The majority of test compounds have NNs that are classified as selective or hits. I was surprised at the data as I had expected the hits to be more predominant. This may reflect that the test set was assembled from a broader pool, focusing more on exploration than exploitation of highly active and selective compounds. On the other hand, this could also be an artifact: an analog of a hit compound may have been selected from a commercially available set whose nearest neighbor within our dataset is different. This issue can often appear when you retrospectively assess decisions on compound sets using only the output. Without additional data, it is not possible to be sure what the basis was for each test set compound to be chosen.

Scaffold Analysis

In the final section (notebook 1e — html) I look in more detail at the structural variety of the dataset. I performed a scaffold decomposition similar to the one done in a scaffold tree. I was interested not in the topology of the nodes in a scaffold tree, but in the frequency of occurrence of Bemis-Murcko scaffolds, linked ring systems and individual ring systems, which together I call substructures for lack of a better word. I used this data to analyze and visualize the structural overlap between the training and test set. In this type of analysis, I am always interested to find large substructures (in terms of number of heavy atoms) that are present in a large number of compounds, as they can provide data-derived chemical series to cluster and classify the data.

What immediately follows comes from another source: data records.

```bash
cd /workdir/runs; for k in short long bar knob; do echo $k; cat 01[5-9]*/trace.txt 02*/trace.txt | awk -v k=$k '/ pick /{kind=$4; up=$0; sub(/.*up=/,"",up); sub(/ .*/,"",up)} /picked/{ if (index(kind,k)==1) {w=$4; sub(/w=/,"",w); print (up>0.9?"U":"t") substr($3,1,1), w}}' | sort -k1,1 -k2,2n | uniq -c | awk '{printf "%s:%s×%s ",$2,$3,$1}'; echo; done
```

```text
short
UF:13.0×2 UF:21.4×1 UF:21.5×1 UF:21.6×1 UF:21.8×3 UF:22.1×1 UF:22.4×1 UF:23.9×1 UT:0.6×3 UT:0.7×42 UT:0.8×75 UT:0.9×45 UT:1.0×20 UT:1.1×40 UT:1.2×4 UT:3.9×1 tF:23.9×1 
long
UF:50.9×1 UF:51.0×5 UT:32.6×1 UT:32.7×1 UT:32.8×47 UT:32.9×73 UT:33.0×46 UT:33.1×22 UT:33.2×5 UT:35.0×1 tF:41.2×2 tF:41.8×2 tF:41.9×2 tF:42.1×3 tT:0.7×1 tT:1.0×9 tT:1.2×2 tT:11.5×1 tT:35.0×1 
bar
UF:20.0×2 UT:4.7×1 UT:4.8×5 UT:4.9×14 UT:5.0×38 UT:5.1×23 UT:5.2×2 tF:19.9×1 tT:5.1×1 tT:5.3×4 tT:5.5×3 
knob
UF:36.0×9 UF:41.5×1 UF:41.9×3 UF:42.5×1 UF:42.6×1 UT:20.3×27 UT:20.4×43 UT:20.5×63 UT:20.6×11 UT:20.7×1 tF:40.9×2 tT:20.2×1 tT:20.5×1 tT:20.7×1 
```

The plot comparing substructures between the training and test set finally killed a misconception I had about the test dataset. As I had seen them called analog sets, my mind went directly to analog series. I was expecting the test set to be based on one or a small number of unique scaffolds, using a small set of hit compounds as reference. That is not the case. Although the test set molecules are highly similar to at least one compound in the training set, they are themselves fairly diverse.

Conclusion

So, to conclude, let's go back to the questions I originally posed:

• How diverse is the chemical space? Very diverse. Some parts were not surprising (considering the single dose dataset came from diverse libraries) but I didn't expect the test set to be as diverse as it is. I think that will make prediction harder.
• How widespread is PXR induction within the chemical space? The pEC50 values in the training set are generally lower (values between 2 to 7) than you often see in ChEMBL, but this is expected as we're looking at unoptimized molecules. I was surprised that μM activity was found pretty much over the whole chemical space.
• What is the SAR character of the data (is it discontinuous)? I would say mildly discontinuous. We did find activity cliffs, but their propensity across similar pairs of compounds (4–12%) is not massive.
• Are there broad chemical series that can be extracted from the data? No, I was not able to find substructures or scaffolds that would help organize the chemical space into a small number of chemical series.

Overall, I expect the modeling to be challenging, and I heard similar sentiments from other participants in the Discord chat. The next step will be to explore data splits, train baseline and single-task models, and generate my first submission — making sure to have at least some predictions ready for the mid-challenge unblinding of part of the test set.